Seven

Duja

The alchemist was not what Duja had expected.

She spied his outline through a crack in the doorway.

He was as tall as General Ojas, but half his width.

He had a gangly, almost malnourished frame so unlike the brutish guards who once trailed Pangil as he terrorized the palace.

Duja wondered, What in Mulayri’s name did her brother see in him?

General Ojas had him brought up to the guest chambers in the eastern wing, far away from the prying eyes of Mariit.

No one, not even the servants, went up there anymore.

The air that hung in the corridor was stale.

Above Duja’s head, dust particles drifted along in slow, lazy currents, reflecting the faint light streaming in through the white-shell window screens.

Duja had scarcely set foot in the eastern wing in over two decades.

She remembered, with heart-pounding immediacy, the last time she had made it to the upper floors.

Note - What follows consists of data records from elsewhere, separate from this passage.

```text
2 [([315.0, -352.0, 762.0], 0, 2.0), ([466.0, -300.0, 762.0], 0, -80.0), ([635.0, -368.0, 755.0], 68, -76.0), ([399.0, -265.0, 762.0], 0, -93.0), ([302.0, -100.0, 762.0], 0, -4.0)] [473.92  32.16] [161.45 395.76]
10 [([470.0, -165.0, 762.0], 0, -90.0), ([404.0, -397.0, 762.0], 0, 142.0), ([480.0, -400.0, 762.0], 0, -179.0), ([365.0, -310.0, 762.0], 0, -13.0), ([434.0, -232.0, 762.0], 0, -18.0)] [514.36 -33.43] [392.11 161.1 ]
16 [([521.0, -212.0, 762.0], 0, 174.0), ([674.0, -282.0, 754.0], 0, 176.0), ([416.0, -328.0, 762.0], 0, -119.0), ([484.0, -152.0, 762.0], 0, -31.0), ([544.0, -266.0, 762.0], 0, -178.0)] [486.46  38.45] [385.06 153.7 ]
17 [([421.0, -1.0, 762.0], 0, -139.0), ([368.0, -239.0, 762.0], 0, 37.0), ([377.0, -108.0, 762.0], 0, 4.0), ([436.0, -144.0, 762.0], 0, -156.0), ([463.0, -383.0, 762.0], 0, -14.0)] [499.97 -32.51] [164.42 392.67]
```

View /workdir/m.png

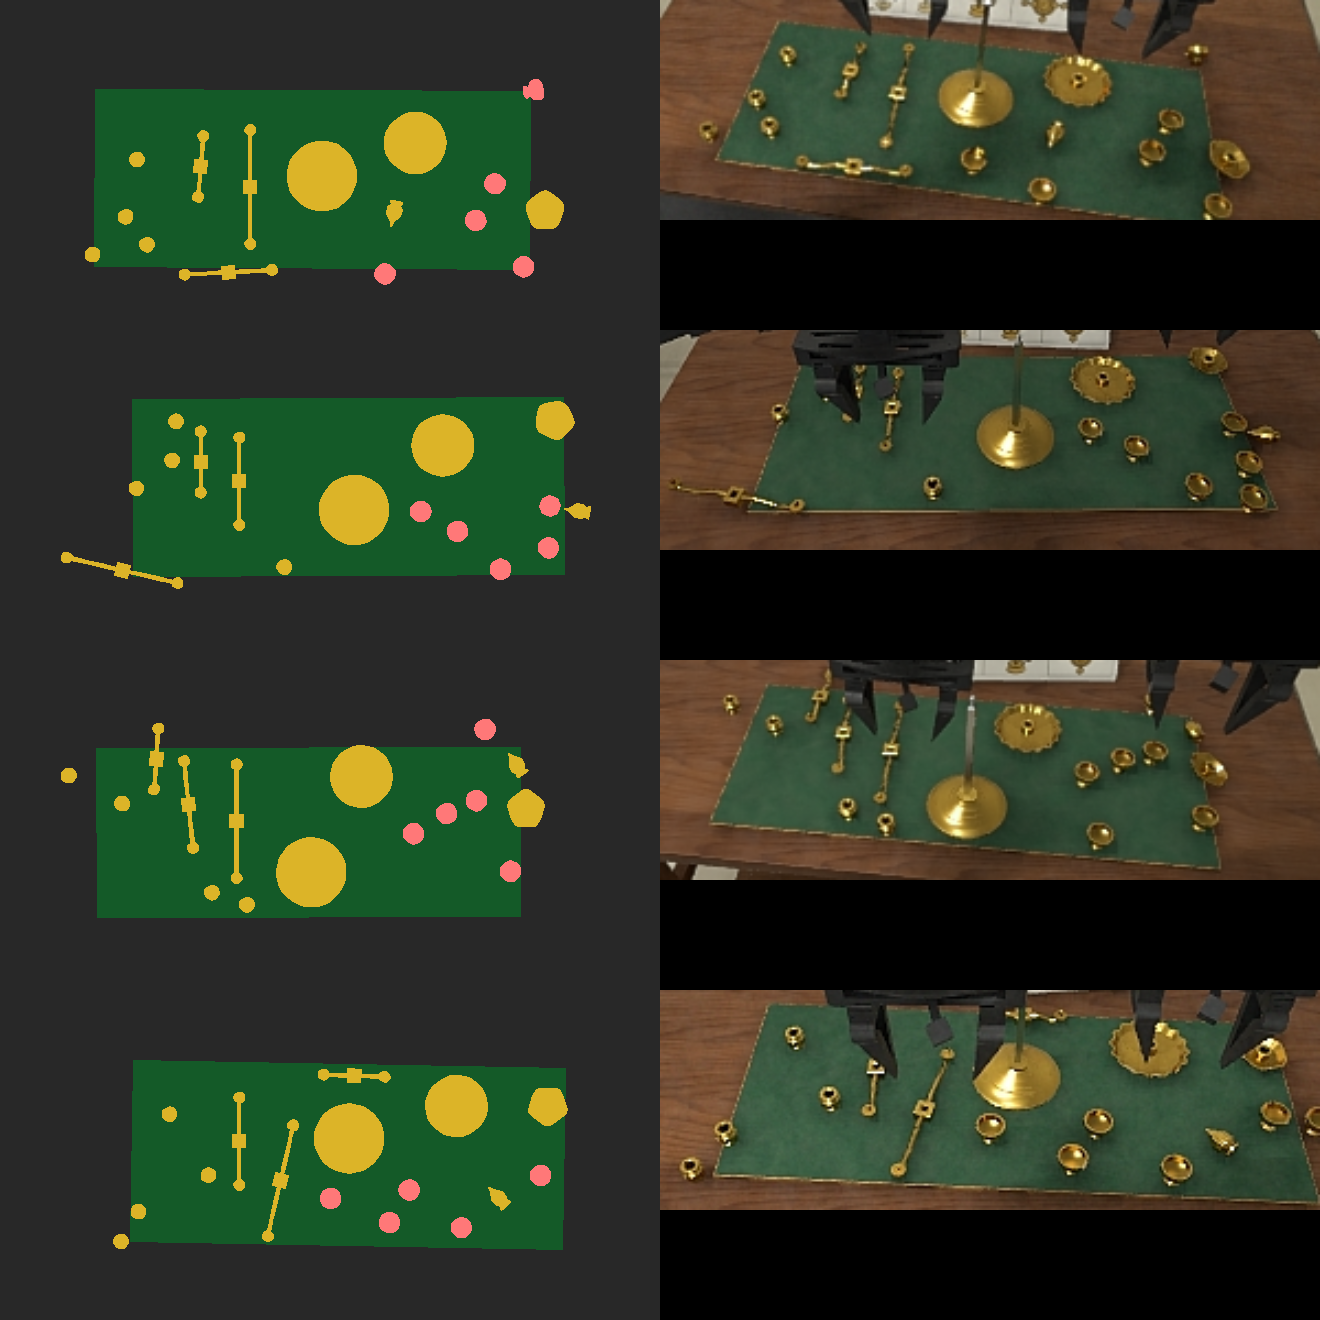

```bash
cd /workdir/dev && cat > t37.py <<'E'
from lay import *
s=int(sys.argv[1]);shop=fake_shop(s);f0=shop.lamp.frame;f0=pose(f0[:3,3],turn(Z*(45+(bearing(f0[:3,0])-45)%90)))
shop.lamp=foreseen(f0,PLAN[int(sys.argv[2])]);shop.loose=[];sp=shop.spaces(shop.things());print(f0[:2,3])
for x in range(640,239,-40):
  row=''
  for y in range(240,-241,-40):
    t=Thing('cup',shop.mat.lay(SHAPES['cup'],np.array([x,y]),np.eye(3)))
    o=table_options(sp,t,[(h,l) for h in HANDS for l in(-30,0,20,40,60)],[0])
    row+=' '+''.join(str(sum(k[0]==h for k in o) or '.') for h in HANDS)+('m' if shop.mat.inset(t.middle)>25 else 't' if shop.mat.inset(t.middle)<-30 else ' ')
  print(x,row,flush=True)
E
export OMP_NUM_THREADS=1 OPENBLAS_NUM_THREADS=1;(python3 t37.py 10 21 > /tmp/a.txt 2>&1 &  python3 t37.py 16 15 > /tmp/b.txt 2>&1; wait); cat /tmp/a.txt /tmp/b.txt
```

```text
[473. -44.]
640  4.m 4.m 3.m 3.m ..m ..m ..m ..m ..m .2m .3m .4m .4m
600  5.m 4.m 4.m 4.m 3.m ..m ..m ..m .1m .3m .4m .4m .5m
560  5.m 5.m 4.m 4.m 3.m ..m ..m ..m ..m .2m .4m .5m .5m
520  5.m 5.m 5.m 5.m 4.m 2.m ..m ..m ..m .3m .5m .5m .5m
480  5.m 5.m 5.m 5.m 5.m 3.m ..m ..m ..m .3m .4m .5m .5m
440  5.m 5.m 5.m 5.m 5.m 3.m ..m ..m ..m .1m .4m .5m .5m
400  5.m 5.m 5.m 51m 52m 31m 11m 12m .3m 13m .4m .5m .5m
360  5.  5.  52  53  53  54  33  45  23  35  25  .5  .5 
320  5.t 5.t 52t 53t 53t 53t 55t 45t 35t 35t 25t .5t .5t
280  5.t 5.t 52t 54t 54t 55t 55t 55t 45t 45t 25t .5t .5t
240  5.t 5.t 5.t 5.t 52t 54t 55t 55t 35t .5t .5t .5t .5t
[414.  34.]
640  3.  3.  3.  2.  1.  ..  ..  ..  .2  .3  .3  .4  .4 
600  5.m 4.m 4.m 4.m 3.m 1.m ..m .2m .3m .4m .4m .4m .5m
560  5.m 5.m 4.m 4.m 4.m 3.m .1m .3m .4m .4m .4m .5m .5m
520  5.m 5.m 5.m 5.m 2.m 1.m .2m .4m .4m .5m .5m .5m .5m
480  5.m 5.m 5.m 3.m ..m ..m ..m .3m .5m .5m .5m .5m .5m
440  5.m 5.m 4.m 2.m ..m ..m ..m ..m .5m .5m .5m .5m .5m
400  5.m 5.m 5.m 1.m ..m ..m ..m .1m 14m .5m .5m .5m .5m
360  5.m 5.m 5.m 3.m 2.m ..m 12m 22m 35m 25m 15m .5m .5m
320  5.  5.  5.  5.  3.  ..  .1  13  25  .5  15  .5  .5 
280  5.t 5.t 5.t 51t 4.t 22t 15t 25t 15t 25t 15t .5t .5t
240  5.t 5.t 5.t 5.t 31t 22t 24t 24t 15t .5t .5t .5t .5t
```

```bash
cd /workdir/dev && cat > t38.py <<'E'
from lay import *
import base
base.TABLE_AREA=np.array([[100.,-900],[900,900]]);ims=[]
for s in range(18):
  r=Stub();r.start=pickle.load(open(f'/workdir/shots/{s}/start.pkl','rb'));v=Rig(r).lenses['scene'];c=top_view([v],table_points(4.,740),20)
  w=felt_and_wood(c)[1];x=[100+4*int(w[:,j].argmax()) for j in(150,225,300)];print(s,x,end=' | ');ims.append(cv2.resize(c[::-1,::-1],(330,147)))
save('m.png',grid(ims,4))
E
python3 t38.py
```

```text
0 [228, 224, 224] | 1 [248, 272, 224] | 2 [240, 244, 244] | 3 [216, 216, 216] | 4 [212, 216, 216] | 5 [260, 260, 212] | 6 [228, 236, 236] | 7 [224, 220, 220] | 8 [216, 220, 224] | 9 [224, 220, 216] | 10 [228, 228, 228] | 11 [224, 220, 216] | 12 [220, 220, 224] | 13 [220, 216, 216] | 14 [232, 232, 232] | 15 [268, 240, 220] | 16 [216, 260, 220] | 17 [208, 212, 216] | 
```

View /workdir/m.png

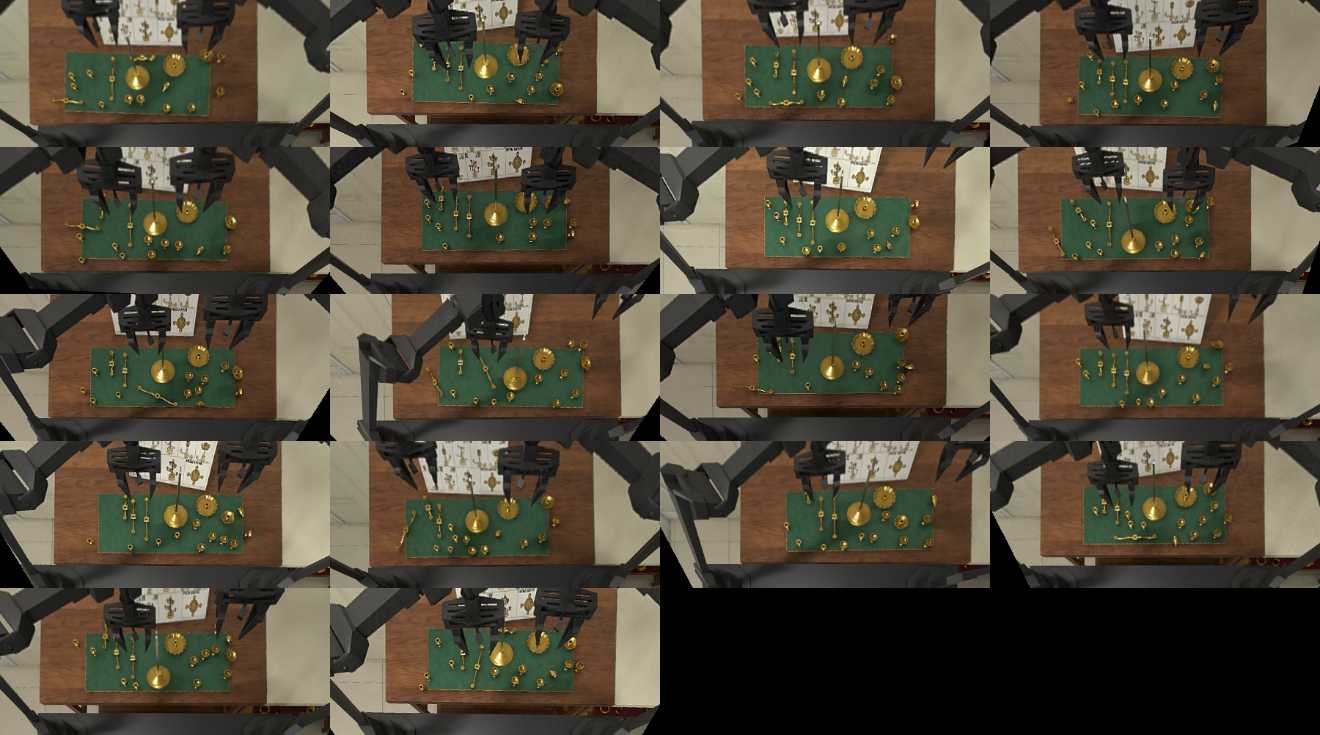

How could she forget that fateful afternoon?

The air seeping into the guest chambers had been heavy with the promise of torrential rain.

It was red-hot and suffocating, but they needed to keep the screens drawn for fear of being seen.

The eastern wing?—whose idea had it been?

Duja would have been too reticent, too skittish.

As she stared down the darkened corridor, Imeria’s laughter, soft as orchid petals, echoed in her ears.

Reaching through memory’s haze, Imeria’s slender fingers left trails of gooseflesh across Duja’s skin.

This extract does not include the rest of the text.